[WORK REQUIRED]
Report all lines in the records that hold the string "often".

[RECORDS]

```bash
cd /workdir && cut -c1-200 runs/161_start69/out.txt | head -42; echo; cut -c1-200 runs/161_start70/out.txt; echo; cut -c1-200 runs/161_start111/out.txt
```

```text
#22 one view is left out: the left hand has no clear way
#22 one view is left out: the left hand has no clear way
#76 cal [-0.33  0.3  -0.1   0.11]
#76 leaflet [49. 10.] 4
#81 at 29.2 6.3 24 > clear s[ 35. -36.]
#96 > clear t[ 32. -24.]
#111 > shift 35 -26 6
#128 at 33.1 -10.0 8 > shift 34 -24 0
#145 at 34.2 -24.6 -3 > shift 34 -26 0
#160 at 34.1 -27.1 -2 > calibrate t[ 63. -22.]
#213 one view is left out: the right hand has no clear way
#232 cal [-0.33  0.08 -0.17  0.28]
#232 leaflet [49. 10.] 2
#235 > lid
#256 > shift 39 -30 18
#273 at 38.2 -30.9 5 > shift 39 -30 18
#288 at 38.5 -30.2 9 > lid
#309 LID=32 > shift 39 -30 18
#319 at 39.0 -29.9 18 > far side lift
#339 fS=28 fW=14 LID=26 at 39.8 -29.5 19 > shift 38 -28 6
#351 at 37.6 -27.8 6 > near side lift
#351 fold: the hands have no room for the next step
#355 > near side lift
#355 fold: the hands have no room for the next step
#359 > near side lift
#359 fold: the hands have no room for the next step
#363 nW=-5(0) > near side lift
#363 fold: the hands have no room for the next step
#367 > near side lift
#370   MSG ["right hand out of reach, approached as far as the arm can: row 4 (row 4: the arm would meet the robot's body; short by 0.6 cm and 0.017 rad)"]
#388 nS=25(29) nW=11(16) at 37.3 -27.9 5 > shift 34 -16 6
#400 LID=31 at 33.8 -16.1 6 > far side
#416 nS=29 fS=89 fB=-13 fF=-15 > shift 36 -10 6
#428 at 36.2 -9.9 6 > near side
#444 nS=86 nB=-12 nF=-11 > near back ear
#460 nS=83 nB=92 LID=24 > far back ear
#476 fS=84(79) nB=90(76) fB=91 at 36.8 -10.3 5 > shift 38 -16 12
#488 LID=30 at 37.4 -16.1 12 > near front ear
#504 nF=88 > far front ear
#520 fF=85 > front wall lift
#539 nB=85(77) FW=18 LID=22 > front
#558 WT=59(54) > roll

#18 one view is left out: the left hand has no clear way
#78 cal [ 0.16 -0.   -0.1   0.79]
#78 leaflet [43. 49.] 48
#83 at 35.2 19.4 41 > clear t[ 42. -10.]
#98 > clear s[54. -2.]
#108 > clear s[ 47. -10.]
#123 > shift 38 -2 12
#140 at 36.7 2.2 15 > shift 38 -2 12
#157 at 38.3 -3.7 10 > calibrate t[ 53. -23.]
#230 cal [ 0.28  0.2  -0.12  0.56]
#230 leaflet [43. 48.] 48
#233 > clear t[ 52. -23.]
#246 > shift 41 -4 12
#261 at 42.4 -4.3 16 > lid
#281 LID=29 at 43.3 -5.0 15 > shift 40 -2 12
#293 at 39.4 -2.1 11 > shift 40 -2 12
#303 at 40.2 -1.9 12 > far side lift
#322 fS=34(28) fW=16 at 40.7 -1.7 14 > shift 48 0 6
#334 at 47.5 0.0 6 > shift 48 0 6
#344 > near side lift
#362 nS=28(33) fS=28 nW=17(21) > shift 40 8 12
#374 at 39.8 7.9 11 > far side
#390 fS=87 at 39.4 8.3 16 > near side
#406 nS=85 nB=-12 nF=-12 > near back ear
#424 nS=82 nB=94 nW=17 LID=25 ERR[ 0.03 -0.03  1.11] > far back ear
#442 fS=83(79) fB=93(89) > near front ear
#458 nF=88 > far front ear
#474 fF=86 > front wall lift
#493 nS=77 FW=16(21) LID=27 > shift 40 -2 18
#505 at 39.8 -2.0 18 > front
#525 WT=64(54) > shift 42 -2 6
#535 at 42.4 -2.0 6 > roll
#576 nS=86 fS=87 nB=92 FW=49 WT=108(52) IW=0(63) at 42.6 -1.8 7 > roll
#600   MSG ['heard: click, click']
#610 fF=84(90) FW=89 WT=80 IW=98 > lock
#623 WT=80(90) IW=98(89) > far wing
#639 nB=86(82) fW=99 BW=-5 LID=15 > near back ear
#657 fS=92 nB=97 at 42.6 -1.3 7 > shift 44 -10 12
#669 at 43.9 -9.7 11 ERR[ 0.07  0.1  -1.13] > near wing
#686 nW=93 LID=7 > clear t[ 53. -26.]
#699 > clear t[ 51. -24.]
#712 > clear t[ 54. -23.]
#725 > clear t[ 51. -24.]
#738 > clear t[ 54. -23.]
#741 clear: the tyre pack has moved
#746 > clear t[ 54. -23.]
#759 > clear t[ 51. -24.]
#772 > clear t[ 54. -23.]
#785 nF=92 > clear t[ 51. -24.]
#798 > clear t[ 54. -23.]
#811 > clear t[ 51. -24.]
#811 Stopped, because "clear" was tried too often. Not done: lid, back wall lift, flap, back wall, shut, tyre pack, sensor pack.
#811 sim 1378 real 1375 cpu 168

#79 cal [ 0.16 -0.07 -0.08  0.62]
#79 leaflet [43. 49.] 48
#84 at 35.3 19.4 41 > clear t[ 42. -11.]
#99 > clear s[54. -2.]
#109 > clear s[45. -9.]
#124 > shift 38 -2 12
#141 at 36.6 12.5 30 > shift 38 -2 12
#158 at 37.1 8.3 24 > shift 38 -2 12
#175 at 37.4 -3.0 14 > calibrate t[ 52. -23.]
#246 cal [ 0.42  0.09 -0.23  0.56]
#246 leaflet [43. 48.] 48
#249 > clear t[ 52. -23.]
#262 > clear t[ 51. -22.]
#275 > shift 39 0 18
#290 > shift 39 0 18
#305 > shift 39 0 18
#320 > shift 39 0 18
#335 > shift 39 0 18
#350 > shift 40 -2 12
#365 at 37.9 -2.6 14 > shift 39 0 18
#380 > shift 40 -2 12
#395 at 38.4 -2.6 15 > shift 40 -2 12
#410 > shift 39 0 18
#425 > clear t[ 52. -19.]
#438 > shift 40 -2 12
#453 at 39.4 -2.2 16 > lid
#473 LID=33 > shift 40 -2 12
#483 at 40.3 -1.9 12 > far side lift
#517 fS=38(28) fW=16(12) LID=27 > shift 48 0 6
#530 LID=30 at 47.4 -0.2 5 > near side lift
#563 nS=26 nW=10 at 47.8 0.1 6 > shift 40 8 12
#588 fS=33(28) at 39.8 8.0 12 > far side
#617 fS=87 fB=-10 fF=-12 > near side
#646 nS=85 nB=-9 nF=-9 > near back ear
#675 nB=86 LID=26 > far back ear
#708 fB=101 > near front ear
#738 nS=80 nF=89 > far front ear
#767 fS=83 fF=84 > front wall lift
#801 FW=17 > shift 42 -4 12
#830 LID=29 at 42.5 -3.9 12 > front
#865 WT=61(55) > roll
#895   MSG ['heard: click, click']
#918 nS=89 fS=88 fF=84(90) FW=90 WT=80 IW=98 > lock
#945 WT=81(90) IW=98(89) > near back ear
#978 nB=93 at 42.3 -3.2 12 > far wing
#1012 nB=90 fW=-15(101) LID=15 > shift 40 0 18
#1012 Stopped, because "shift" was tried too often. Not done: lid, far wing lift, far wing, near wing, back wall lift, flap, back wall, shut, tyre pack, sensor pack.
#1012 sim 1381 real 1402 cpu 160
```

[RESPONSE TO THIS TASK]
#811 Stopped, because "clear" was tried too often. Not done: lid, back wall lift, flap, back wall, shut, tyre pack, sensor pack.
#1012 Stopped, because "shift" was tried too often. Not done: lid, far wing lift, far wing, near wing, back wall lift, flap, back wall, shut, tyre pack, sensor pack.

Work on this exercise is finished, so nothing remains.